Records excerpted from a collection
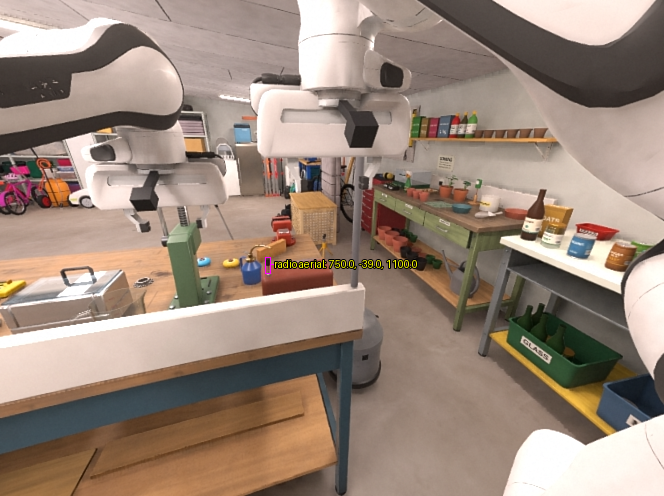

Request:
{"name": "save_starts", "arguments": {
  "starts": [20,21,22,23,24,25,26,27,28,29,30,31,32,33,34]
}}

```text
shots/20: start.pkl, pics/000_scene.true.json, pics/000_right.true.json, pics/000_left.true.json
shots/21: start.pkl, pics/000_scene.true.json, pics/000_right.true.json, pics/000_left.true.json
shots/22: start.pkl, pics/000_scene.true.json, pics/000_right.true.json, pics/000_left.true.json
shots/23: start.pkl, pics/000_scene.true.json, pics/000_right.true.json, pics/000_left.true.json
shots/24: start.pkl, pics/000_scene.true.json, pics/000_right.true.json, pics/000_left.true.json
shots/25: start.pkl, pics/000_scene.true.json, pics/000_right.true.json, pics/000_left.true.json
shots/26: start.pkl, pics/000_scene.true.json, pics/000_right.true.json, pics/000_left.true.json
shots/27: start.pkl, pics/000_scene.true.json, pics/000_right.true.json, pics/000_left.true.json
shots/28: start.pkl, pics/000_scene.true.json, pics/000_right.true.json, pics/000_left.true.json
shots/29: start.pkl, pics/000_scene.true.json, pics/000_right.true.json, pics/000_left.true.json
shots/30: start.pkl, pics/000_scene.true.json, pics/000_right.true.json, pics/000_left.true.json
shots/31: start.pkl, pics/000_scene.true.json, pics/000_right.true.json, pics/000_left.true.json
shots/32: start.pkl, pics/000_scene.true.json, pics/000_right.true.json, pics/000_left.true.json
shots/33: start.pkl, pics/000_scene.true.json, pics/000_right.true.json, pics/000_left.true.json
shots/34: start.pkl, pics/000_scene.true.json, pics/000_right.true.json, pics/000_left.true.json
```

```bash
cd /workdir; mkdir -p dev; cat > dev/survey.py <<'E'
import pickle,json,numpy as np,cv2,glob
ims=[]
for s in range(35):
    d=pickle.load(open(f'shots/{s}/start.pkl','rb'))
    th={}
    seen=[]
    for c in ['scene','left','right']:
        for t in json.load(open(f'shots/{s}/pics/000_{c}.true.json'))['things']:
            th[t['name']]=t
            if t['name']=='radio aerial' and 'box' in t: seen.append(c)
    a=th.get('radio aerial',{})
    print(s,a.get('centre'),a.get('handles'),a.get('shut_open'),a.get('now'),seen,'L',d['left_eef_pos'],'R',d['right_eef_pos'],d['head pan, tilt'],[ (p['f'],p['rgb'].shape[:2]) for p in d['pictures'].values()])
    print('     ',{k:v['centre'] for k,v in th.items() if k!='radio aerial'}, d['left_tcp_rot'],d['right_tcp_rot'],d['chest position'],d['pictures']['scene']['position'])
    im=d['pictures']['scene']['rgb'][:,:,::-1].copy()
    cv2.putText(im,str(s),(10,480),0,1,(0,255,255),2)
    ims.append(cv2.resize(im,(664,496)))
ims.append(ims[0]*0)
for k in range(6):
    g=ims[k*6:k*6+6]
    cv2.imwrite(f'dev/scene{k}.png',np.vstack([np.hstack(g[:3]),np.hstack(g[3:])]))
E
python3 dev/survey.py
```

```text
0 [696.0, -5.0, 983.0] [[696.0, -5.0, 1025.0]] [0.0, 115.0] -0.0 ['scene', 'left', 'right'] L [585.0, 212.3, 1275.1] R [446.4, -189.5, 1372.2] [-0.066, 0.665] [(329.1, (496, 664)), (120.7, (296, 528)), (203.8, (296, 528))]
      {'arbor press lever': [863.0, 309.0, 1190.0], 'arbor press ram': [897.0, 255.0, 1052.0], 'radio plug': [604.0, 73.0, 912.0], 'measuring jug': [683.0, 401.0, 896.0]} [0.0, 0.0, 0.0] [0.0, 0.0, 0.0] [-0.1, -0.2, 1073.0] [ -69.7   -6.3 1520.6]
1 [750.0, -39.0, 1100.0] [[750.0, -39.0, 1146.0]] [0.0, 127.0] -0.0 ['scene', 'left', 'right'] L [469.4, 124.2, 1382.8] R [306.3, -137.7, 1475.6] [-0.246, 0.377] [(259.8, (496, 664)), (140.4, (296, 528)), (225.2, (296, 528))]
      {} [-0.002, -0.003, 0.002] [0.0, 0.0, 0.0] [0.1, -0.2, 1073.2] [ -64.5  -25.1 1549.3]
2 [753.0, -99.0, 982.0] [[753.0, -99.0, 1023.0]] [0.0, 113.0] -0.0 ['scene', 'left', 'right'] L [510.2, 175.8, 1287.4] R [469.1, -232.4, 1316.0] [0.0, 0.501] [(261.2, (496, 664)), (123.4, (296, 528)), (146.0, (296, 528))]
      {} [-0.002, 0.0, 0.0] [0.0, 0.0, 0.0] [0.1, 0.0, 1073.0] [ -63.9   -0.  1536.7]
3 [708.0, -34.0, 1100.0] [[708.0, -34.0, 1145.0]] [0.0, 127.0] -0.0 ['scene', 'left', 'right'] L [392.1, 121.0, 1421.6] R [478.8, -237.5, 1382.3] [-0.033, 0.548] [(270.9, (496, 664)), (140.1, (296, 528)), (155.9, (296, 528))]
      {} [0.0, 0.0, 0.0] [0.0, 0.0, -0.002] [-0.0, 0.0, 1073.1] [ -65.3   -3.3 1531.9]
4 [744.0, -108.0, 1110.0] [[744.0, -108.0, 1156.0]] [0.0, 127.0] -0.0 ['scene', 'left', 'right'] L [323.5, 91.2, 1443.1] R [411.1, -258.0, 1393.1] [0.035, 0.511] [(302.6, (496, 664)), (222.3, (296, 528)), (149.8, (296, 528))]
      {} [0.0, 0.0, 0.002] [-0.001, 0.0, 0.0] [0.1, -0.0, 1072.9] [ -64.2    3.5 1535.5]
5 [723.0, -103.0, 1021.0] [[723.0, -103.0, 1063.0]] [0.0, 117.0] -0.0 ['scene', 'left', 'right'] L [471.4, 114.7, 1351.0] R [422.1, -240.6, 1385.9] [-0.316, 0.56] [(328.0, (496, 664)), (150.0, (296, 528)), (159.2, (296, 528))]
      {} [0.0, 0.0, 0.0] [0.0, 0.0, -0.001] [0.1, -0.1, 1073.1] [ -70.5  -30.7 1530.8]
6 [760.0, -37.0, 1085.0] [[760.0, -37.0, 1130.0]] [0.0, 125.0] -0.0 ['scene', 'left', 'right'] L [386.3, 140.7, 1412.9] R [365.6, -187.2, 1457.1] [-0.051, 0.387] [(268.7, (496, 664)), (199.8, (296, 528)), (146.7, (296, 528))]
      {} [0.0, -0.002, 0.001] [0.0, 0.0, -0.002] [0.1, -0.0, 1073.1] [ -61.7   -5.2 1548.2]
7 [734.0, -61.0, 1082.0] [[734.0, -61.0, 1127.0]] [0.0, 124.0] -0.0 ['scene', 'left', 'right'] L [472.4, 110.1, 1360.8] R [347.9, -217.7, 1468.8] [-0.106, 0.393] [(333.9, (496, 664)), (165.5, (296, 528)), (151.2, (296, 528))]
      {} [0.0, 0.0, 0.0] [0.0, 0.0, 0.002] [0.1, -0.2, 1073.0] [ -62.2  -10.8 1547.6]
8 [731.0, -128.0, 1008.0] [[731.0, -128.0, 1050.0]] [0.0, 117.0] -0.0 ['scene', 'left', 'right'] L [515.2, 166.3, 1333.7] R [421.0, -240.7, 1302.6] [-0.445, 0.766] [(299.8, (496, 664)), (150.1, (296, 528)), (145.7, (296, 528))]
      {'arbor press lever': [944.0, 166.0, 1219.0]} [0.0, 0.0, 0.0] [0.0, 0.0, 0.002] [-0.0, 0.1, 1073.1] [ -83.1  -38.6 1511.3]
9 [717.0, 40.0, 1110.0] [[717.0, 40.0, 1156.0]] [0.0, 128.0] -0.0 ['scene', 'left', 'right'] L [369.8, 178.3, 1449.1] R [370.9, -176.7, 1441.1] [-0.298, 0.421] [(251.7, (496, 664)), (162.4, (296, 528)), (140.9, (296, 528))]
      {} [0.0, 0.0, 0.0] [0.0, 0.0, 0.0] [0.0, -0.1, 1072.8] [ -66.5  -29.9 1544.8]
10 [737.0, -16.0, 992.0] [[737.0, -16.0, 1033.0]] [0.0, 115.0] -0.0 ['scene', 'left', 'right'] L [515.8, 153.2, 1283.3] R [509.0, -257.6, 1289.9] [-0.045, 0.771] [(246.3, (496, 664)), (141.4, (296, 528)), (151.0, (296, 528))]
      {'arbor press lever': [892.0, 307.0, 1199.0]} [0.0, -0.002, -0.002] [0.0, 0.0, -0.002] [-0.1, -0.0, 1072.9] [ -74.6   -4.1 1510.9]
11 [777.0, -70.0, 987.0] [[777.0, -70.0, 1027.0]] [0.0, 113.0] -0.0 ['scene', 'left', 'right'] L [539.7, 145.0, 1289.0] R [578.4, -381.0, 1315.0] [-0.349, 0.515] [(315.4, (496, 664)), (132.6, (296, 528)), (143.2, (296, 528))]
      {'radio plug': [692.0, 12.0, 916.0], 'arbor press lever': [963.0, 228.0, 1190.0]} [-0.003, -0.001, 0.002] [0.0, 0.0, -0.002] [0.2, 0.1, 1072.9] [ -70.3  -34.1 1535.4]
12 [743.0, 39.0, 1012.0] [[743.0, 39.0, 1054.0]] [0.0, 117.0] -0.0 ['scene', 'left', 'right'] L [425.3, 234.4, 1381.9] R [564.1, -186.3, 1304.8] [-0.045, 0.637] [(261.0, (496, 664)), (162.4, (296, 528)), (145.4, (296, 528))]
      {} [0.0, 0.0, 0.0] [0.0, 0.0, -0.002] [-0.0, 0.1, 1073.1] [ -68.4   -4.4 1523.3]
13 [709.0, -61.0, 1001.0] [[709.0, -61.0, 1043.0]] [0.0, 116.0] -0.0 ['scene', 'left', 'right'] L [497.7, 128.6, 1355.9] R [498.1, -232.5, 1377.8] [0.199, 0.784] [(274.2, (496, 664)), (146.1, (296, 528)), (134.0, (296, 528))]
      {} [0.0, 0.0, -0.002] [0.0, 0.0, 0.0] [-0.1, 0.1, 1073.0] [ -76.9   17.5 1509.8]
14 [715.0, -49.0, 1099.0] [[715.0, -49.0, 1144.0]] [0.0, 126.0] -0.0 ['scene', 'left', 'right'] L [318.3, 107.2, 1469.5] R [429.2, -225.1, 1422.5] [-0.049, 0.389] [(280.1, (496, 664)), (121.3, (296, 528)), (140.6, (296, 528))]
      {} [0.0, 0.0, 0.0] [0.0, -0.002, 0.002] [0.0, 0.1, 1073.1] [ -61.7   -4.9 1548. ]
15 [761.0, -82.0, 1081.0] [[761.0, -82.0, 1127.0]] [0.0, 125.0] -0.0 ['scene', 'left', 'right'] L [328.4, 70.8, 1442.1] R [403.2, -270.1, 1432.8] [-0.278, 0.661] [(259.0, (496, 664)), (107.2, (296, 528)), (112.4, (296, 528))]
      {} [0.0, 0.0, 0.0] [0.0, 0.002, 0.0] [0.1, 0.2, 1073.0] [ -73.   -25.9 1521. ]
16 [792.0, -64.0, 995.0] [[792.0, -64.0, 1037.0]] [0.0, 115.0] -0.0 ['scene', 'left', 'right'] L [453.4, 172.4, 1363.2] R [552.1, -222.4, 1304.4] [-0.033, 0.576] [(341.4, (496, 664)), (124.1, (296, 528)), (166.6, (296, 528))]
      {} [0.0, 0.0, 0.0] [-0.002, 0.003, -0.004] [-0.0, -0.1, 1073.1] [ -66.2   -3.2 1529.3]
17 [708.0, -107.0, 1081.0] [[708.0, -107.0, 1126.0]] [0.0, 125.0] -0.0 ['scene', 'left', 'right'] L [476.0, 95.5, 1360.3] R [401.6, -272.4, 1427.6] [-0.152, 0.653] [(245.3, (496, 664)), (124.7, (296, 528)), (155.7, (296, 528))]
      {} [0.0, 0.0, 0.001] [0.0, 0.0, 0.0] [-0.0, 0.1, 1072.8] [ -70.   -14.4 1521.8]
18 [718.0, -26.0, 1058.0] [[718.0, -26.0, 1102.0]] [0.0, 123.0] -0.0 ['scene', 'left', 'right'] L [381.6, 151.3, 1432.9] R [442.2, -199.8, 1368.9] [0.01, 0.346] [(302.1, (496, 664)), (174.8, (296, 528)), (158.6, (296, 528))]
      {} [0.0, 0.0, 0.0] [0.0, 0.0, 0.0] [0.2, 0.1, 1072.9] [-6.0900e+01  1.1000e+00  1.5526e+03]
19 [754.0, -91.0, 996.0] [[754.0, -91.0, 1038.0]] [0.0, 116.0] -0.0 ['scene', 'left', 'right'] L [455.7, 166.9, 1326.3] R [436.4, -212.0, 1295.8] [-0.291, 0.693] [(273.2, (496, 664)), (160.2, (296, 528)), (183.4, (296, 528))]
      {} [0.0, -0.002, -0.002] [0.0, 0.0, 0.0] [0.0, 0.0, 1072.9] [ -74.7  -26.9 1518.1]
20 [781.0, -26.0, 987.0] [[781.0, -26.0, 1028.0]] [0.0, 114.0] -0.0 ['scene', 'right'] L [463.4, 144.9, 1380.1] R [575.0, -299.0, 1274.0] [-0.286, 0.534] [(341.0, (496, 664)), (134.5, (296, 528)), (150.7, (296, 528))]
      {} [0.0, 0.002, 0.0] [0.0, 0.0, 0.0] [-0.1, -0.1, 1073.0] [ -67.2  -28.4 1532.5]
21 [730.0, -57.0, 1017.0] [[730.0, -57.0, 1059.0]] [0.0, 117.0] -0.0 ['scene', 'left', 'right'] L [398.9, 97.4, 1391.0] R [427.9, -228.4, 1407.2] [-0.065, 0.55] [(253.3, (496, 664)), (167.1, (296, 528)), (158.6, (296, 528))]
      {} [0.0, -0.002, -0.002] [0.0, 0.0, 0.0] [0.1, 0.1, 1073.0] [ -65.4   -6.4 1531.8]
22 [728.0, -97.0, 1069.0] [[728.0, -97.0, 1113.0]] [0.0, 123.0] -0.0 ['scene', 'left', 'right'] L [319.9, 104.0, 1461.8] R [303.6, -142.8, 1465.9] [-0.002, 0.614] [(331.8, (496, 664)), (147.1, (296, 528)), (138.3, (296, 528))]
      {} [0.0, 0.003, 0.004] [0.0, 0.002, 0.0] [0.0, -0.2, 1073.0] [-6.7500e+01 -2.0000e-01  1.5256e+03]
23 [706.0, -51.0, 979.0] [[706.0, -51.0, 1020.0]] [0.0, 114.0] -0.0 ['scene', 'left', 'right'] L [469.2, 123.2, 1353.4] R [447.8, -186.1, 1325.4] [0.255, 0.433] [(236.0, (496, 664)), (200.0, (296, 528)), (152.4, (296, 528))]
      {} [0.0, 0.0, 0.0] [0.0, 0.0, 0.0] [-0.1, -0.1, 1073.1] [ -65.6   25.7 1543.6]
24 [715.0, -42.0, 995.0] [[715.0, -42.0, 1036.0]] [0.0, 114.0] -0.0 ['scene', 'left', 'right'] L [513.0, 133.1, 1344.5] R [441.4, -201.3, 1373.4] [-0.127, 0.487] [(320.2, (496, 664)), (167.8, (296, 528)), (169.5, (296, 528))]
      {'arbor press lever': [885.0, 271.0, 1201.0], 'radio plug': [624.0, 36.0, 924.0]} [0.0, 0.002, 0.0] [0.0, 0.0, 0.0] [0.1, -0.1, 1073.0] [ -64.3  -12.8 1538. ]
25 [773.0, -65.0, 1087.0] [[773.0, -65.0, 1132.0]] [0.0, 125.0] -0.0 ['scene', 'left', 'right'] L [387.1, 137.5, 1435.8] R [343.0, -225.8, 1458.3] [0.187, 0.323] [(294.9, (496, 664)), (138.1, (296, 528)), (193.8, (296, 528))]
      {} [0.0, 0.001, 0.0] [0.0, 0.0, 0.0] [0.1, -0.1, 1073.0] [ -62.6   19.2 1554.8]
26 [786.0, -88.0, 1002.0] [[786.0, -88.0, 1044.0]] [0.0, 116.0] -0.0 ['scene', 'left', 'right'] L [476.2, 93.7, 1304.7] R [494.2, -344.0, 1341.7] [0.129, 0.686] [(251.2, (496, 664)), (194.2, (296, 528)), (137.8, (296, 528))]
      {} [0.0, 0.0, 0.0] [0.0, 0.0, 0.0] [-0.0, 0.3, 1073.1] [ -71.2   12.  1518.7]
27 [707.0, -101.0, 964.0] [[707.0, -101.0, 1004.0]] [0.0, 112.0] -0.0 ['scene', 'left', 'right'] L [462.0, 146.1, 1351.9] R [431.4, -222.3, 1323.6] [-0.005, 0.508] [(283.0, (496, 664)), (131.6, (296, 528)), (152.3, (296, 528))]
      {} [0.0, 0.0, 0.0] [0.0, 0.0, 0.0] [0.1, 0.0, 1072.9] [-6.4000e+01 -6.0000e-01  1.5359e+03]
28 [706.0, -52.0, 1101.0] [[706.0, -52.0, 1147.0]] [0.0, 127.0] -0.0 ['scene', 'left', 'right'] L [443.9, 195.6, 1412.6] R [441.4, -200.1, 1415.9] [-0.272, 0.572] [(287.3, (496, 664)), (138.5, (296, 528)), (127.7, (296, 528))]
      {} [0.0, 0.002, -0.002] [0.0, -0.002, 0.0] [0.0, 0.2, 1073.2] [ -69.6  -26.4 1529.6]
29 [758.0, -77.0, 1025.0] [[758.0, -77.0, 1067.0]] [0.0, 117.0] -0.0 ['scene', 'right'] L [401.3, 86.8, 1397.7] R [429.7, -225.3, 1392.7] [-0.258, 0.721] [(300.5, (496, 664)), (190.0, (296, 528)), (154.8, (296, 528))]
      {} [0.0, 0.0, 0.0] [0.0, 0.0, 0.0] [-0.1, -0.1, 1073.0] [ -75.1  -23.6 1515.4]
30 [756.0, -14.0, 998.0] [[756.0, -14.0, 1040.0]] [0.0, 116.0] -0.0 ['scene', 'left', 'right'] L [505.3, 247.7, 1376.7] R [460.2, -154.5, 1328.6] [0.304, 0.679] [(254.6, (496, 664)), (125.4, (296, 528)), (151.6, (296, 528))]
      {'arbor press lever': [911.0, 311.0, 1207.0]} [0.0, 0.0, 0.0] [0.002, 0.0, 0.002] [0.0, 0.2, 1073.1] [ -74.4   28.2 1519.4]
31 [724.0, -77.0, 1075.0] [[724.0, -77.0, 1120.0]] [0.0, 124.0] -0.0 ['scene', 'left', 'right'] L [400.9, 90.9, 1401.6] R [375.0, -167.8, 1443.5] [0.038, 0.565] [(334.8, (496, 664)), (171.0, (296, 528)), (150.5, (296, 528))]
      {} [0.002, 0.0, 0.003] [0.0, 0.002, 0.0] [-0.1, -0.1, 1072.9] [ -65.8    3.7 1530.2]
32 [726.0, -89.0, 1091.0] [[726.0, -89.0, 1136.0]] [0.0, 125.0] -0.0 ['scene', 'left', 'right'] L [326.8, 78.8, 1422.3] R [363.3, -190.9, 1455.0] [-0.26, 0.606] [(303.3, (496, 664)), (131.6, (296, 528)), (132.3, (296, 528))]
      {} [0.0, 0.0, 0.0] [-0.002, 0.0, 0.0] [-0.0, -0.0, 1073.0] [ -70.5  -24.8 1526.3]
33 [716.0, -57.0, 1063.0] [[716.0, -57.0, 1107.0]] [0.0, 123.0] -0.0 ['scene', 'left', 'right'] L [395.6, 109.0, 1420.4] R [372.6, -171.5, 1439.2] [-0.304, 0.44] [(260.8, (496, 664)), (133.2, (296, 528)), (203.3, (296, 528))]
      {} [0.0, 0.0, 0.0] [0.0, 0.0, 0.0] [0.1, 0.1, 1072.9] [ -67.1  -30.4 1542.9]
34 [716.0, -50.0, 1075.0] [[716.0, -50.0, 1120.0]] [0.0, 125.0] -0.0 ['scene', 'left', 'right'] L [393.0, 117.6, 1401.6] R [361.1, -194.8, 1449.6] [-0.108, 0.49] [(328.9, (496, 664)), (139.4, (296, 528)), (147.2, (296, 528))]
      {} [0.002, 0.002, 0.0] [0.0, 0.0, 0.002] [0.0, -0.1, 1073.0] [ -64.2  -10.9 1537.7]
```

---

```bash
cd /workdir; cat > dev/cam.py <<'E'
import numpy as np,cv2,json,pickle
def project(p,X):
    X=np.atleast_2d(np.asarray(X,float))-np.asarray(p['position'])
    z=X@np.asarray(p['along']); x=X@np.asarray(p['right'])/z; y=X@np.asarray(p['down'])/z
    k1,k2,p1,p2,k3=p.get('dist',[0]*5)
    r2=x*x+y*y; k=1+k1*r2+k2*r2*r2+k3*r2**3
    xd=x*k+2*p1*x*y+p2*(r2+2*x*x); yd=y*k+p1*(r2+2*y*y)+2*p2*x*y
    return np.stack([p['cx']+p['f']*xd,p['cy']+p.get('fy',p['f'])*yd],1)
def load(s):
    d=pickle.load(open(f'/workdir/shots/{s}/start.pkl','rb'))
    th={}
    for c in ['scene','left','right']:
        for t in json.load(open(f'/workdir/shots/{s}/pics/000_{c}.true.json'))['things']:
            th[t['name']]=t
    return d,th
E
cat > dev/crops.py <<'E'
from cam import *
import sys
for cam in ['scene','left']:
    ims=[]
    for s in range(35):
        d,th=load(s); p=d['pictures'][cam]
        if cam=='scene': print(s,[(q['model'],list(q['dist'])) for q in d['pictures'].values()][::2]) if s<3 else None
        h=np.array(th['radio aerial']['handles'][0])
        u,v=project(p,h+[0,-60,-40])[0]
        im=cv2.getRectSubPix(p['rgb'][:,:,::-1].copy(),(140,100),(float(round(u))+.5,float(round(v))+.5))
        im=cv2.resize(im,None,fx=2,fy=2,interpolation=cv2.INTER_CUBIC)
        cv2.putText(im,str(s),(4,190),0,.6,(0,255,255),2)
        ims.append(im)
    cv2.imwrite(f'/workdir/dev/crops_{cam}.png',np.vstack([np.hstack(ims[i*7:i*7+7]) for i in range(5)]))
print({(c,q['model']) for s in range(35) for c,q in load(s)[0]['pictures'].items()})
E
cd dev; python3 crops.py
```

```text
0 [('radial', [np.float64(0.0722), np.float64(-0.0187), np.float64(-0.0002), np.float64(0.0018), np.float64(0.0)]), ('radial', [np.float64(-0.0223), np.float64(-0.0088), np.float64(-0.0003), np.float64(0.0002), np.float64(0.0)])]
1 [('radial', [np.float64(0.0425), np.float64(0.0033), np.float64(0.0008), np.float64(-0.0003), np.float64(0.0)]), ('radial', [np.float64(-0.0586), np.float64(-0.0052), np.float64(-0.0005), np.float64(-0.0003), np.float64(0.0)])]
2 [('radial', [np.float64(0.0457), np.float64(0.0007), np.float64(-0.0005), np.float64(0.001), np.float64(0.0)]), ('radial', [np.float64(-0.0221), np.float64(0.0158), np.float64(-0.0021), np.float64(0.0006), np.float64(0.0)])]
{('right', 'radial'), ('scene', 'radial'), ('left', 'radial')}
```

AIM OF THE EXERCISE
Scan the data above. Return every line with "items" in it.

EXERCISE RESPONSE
    print('     ',{k:v['centre'] for k,v in th.items() if k!='radio aerial'}, d['left_tcp_rot'],d['right_tcp_rot'],d['chest position'],d['pictures']['scene']['position'])
print({(c,q['model']) for s in range(35) for c,q in load(s)[0]['pictures'].items()})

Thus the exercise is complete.